The Financial Market Council (CMF) announced that a request for authorization to acquire a majority controlling block was submitted on March 10, 2026. The request concerns 16,204,636 SOTUVER shares, representing 41.28% of the company’s capital, at a price of 13.020 dinars per share.
The CMF recalled that this operation follows a sale agreement signed on December 16, 2025 between Compagnie Financière d’Investissement (CFI), Tunisienne d’Assurance Lloyd Tunisien, INDINVEST, and Lloyd Vie, which will sell their stakes in Sotuver, part of the Bayahi Group, to B.A Glass B.V.
The Tunisian stock market regulator did not specify its decision regarding this major financial transaction, expected to exceed 220 million dinars, saying that a ruling will be issued later. In the meantime, trading of SOTUVER shares on the main market of the Tunis Stock Exchange (TSE) has been suspended.
So who is this potential buyer involved in one of Tunisia’s most significant industrial deals?
BA Glass B.V. is a Dutch holding company registered in Amsterdam (Netherlands). It serves as the financial holding company of the BA Glass Group, while most of the industrial operations are managed from Portugal.
The group is often described as a Portuguese industrial group, since its operational center is located in Vila Nova de Gaia (Portugal) and several of its industrial subsidiaries are Portuguese.
In summary, it is a family-owned Portuguese group, legally based in the Netherlands, and a European leader in glass packaging, currently expanding internationally but facing a difficult financial year in 2024.
BA Glass is a global manufacturer of glass containers (bottles and jars) used in the beverage industry (beer, wine, soft drinks), spirits, food products, and pharmaceuticals.
Its annual production exceeds 11 billion glass bottles and jars, supported by 13 glass manufacturing plants and five recycling facilities located across seven countries:
Portugal, Spain, Poland, Bulgaria, Germany, Romania and Mexico. The group exports to more than 70 countries.
According to the group’s capital structure, the main shareholders are:
A Portuguese non-financial holding company (SGPS) based in Vila Nova de Gaia, which holds 47.40% of the capital.

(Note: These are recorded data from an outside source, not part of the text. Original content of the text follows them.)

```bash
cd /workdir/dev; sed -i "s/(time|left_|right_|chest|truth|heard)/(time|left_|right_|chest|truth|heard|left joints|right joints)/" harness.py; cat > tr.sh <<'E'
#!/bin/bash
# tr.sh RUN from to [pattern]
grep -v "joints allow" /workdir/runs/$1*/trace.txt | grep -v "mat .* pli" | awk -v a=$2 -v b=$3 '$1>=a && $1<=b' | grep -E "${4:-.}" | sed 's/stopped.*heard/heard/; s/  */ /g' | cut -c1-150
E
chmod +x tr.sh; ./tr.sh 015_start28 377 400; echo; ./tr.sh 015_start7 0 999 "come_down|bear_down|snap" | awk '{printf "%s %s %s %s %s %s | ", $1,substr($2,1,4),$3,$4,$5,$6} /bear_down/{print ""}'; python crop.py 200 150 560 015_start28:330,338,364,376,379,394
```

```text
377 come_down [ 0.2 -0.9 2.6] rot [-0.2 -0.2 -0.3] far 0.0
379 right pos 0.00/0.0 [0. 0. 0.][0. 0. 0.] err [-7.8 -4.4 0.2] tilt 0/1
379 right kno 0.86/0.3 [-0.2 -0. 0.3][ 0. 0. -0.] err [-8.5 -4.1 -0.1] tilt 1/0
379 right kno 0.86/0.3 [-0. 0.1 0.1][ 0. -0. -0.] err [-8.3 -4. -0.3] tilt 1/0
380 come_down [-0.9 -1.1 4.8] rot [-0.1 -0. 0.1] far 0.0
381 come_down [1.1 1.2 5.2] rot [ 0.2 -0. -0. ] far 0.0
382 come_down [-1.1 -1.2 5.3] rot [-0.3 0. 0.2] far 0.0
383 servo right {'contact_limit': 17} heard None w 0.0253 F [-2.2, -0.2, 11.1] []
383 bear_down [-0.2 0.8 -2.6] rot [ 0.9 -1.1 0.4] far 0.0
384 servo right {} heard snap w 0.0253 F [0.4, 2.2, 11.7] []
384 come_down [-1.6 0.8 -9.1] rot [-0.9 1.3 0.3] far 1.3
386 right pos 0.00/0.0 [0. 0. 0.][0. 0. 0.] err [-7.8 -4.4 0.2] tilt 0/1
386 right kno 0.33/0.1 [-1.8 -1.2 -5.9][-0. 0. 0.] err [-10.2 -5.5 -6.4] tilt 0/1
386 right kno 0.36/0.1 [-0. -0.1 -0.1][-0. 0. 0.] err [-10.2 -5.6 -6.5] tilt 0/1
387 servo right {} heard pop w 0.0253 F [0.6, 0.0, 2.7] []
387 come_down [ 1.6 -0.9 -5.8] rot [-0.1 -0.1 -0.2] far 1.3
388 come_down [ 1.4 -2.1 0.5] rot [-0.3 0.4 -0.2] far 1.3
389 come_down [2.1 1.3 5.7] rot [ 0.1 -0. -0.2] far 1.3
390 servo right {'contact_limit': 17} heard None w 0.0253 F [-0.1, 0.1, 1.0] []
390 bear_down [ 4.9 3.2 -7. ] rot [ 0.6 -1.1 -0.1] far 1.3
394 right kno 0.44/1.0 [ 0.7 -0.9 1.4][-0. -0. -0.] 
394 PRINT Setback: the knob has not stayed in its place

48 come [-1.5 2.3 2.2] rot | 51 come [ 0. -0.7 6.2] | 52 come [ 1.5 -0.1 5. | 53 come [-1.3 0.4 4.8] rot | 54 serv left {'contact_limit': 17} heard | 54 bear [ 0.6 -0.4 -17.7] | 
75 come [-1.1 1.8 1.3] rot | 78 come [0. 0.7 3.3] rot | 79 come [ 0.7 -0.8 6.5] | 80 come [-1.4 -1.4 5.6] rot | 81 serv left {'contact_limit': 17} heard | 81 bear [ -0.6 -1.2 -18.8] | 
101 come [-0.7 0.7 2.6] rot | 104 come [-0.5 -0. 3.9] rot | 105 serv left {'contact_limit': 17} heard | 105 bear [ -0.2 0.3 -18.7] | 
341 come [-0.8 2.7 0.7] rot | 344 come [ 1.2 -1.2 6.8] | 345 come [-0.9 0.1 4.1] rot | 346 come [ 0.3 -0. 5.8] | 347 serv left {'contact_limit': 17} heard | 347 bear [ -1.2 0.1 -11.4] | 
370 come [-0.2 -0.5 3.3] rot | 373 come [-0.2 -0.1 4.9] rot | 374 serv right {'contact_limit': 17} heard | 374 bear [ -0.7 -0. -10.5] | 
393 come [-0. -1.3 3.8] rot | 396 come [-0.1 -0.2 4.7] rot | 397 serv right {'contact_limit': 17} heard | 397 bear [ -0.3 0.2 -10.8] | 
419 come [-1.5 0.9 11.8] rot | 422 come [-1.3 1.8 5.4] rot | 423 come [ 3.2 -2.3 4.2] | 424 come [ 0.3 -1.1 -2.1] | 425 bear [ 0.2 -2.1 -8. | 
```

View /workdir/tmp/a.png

Teak Capital, the investment company of the Moreira da Silva family, holding 26.30%.
Tangor Capital, a family investment firm of the Silva Domingues family from Porto, holding 26.30%.
Tangor Capital invests in sectors such as food products and industrial supplies, with stakes in companies including Cerealto, Better Foods Group, and Vetrerie Riunite Group.
Overall, the group is controlled by Portuguese industrial families along with its management.
Key executives include Tiago Moreira da Silva, CEOabd and Paulo Azevedo, Chairman of the Board.
A profitable family group
The group employs around 4,800 people.
For 2024, it reported revenue of €1.53 billion, EBITDA of €402 million and net profit of €157.2 million
However, net profit fell 60% compared with 2023, mainly due to the integration of new international acquisitions and a slowdown in the global glass market.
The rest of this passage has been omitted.